Lee has done his thing as a writer, director, and producer for decades. Along the way, he created classics like School Daze and Malcolm X and helped propel the acting careers of icons like Halle Berry and Samuel L. Jackson. He instigated debates about divisive issues and infuriated other big-name filmmakers with the kinds of barbed remarks you'd expect from a guy called Spike. And in 2019 he won an Oscar for the screenplay of BlacKkKlansman. Someone who writes and invites that much meaningful dialogue is worth talking about. Here's the untold truth of Spike Lee.

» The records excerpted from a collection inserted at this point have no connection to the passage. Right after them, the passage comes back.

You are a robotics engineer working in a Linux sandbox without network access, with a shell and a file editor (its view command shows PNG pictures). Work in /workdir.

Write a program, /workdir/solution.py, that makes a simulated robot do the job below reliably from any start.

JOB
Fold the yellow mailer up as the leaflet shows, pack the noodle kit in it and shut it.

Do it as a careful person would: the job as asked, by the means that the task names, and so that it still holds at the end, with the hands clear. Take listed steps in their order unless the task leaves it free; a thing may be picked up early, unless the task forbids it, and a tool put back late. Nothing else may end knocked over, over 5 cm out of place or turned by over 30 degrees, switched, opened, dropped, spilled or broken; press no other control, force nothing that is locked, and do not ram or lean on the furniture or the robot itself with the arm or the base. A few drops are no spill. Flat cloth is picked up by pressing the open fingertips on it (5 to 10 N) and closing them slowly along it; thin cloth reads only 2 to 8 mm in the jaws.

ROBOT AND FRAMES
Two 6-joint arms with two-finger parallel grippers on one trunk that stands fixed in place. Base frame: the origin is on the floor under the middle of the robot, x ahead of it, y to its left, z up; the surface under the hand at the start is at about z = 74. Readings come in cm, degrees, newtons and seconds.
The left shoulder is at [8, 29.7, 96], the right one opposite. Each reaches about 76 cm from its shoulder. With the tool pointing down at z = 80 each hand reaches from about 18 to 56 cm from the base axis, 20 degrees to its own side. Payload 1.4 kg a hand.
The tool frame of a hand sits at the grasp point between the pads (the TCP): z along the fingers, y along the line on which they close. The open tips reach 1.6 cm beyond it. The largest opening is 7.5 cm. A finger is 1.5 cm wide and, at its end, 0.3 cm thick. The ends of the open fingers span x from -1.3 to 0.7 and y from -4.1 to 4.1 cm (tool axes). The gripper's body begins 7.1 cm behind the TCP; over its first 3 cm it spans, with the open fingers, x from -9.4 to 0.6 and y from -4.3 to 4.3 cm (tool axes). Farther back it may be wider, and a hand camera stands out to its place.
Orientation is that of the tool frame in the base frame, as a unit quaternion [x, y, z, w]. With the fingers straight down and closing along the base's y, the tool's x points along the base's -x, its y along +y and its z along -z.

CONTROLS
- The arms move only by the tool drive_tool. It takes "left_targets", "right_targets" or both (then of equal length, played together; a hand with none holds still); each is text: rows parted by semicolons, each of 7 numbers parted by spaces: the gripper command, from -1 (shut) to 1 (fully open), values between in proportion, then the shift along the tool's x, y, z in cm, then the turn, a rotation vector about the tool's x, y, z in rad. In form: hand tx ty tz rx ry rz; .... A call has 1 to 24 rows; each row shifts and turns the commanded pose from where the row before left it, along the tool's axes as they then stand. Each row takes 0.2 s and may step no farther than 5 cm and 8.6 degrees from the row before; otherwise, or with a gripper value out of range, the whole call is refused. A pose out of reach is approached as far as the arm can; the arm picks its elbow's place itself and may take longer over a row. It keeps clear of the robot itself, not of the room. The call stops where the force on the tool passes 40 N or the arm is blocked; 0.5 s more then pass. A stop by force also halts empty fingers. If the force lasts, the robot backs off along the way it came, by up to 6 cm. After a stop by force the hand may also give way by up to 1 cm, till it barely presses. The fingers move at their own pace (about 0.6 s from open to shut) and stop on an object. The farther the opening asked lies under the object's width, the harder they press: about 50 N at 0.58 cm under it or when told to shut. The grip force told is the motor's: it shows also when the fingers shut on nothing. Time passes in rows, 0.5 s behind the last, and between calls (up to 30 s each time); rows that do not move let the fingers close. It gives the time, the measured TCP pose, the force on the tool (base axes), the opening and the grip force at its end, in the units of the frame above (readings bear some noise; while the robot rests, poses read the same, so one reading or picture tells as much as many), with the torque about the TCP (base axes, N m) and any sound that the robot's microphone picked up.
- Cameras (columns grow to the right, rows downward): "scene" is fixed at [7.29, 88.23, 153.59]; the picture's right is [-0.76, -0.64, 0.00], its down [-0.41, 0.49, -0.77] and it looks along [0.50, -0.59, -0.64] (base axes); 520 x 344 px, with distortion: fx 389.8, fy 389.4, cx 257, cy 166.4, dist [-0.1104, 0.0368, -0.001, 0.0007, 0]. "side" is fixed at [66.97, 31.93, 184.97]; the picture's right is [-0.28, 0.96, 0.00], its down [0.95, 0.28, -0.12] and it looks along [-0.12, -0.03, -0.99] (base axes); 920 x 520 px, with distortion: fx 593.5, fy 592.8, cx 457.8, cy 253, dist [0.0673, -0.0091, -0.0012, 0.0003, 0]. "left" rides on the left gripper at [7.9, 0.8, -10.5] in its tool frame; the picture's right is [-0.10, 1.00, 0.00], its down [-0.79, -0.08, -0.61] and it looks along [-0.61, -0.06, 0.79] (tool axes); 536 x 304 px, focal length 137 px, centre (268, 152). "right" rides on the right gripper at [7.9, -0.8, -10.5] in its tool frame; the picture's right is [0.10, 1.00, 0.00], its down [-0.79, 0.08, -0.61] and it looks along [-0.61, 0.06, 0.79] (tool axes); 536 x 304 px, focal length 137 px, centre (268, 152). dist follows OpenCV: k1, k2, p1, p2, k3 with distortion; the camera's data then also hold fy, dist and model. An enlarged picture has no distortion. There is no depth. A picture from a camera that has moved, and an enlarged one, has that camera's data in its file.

The man who made 'Jungle Fever' has a white stepmom

Spike Lee — or as his grandma called him, "Spikey-Poo" — is the oldest of six children. His father, Bill, is a jazz musician and his late mother, Jacquelyn, taught art and African-American literature to high schoolers. Lee's family has shaped his films on several levels. For instance, Mo' Better Blues follows the struggles of a black jazz musician. Lee's father composed scores for multiple films, and his sister, Joie, co-wrote Crooklyn, a semi-autobiographical account of Lee's Brooklyn upbringing. According to the New Yorker, Joie acted in many of his films and other siblings have done the videography and photography.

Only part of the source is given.